The relationship between brand advertising and games is not new – many pinball game I remember from my youth had blatant branding and tie-ins, and then in the late 70s and early 80’s companies such as Atari and Intellivision used tie-ins with popular products to boost sales. And as a reminder, the video game arcade industry in the early 80’s was estimated as being the size of the movie industry and all of Nevada’s casinos … combined!
So obviously brands wanted a piece of that action – but most efforts in those early years were not all that successful, generally finding that movie tie-ins such as Tron were more successful than putting a brand name product in to Tapper (since you couldn’t really read it anyway).
As graphics and home console popularity grew through the late 90’s and early part of the last decade, more and more companies began taking advantage and placing static ads into games. Gamers accepted this begrudgingly as part of the reality of media – there are ads everywhere else, now they’re in games. The problem came starting about five years ago with the use of targeted ads.
Since they first started appearing several years ago, gamers have railed against targeted ads based on information collected from their online accounts. Some of the complaints make sense – the Pepsi ad at the top is from Battlefield 2142, a game that takes place in the frozen tundra of a futuristic second ice age where factions battle for control of the small amount of habitable real estate. And obviously there is a need for lots of cold Pepsi. I am reminded of the Family Guy special ‘Something Something Dark Side’ where one Rebel keeps popping up around Hoth offering people a bag of ice.
The problem for gamers who oppose these ads has just been revealed by Nielsen: they work. Gamers are being effectively influenced into buying the stuff they see in games.
But wait, as usual the story isn’t so clear. Neilson conducted the study, but it was commissioned by Electronic Arts on behalf of Gatorade. Here is some info from the press release:
The study focused on households that purchased at least one of six EA SPORTS™ titles: NHL® 09, NHL 10, NBA LIVE 07, NBA LIVE 08, NBA LIVE 09 and NBA Street Homecourt. Gatorade had a variety of product placements within the games including arena signs, players’ water bottles, score updates and other call outs.
The study was based on Nielsen’s US Homescan panel of more than 100,000 households, representative of the US population, including a subset of Homescan homes that scanned video game UPC (Universal Product Codes) barcodes. The scanned barcodes were matched to a reference library of more than 14,000 video game titles. Nielsen compared the households that purchased at least one of the studied games before and after Gatorade branding was integrated into the games (the test group) with households that didn’t purchase one of the games (the control group).
These test and control group homes are projected out to the broad Homescan panel by matching them with the larger Homescan household universe based on similar purchase patterns and demographics in order to achieve a statistically reliable sample. Finally, the sales impact of Gatorade advertising was measured by analyzing and comparing Gatorade purchase behavior between the households that had and hadn’t purchased the games that carried Gatorade advertising.

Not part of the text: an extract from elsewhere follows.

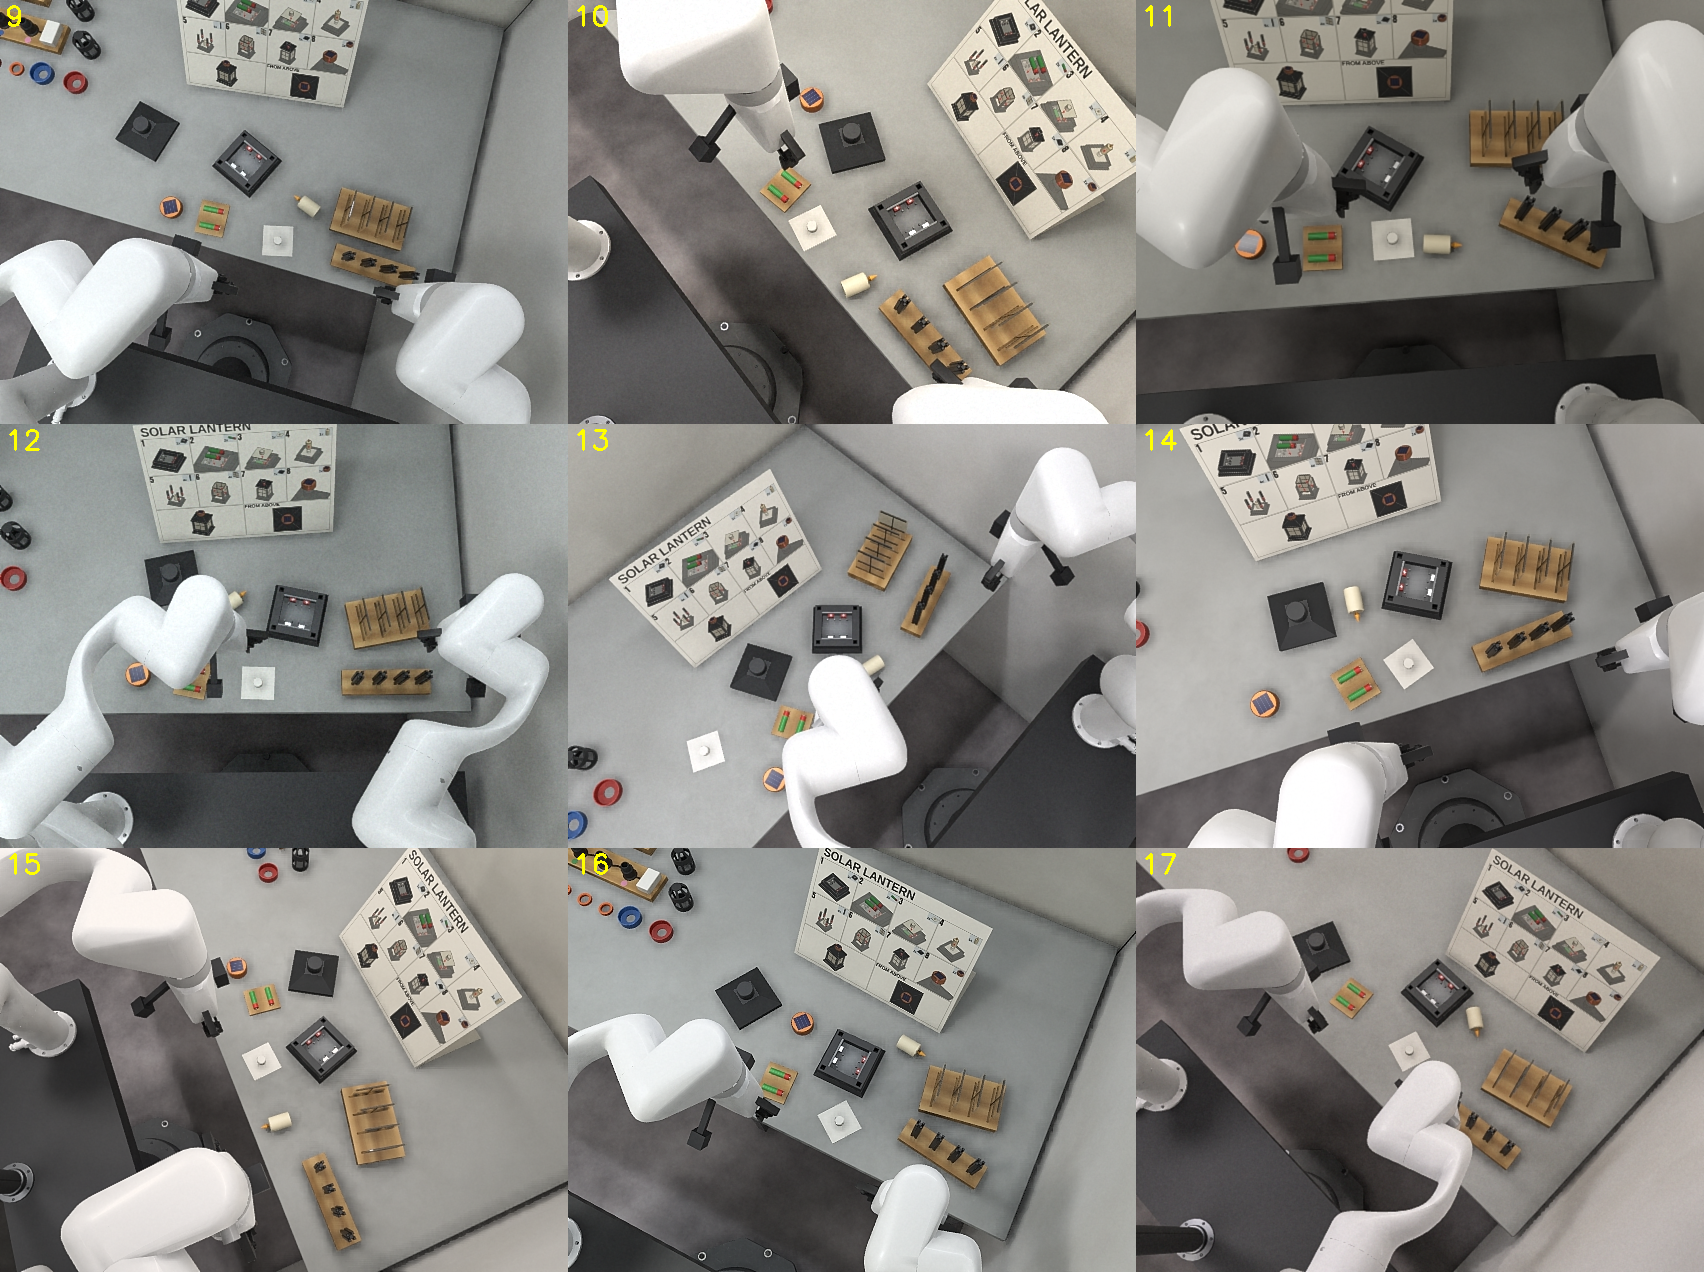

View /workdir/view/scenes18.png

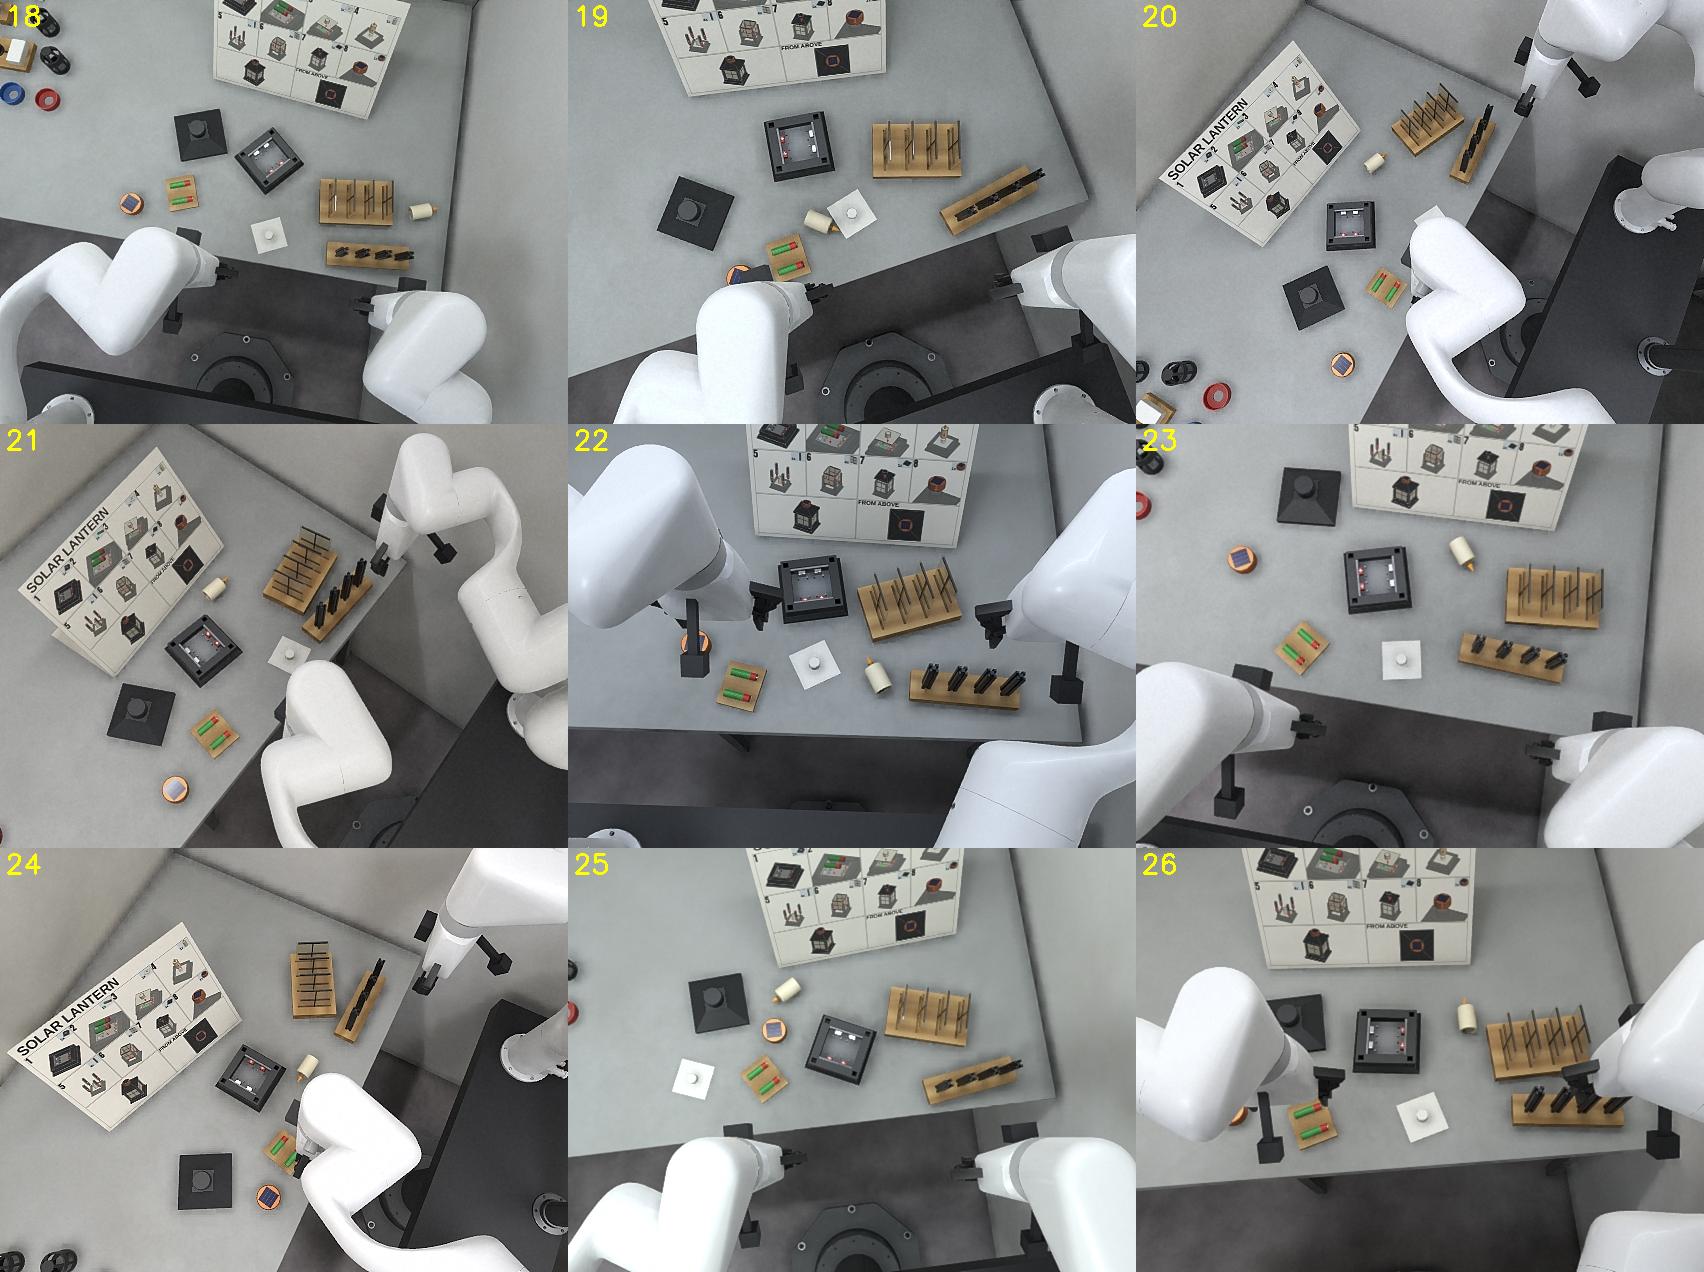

If you ignore the convoluted sampling plan logic, you are left with this: they were studying the sales of sports games against the sales of sports drinks. And they felt that with their ‘extrapolated demographic models’ they were able to determine that a statistically significant increase in Gatorade sales based on exposure to in-game advertisement.
EA actually takes it a step or six further: they said the study “shows that in-game advertising increased household dollars spent on Gatorade by 24%, and offered a return on investment of $3.11.”
But hold on just a minute – remember that this release is from EA, not Neilson, and all that Neilson said is “dollars put into video game product placement result in more retail dollars”.
Because of my avocation, inside my head I am screaming “SHOW ME THE DATA”. The type of sampling extrapolation that was described is notoriously variance-inflating, but since that is what Neilson has to do with everything I am willing to defer to their expertise.
But I still wonder – what about all of the other factors? What about the common sense thought that households more inclined to buy sports games would be fans also of the real sport and perhaps even more sports-oriented to start off with?
I am also calling BS on EA’s entire $3.11 return on investment claim, meaning that for every dollar spent on in-game ads Gatorade would see >$3 in returns. What about the massive Gatorade campaigns within the sports played on TV? Or featured ads on the internet associated with sports and so on. Calling out and isolating all of that revenue to a single source based on an extrapolated data set would require MUCH larger sets of actual data … unless you are just assuming all positive impact comes from your preferred factor.
But why would EA want to bias the outcome in their favor? Because game publishers currently make ~$5-6 profit per game sold and estimates show that in-game ads could boost that by $1-2! A 20-33% profitability increase is HUGE when you have games like the sports games that sell missions of copies per year! I believe that Gatorade benefits from all of their ad placements, but at a rate of 3:1 specifically from in-game ads? I’m not sold.
In the end, I support the Neilson claim that “dollars put into video game product placement result in more retail dollars”. I mean, it is true on radio, TV and the internet – it would be weird if that WASN’T true! But the stuff EA is claiming just doesn’t pass the smell test.
What are your thoughts on in-game ads and this latest info from EA and Neilson?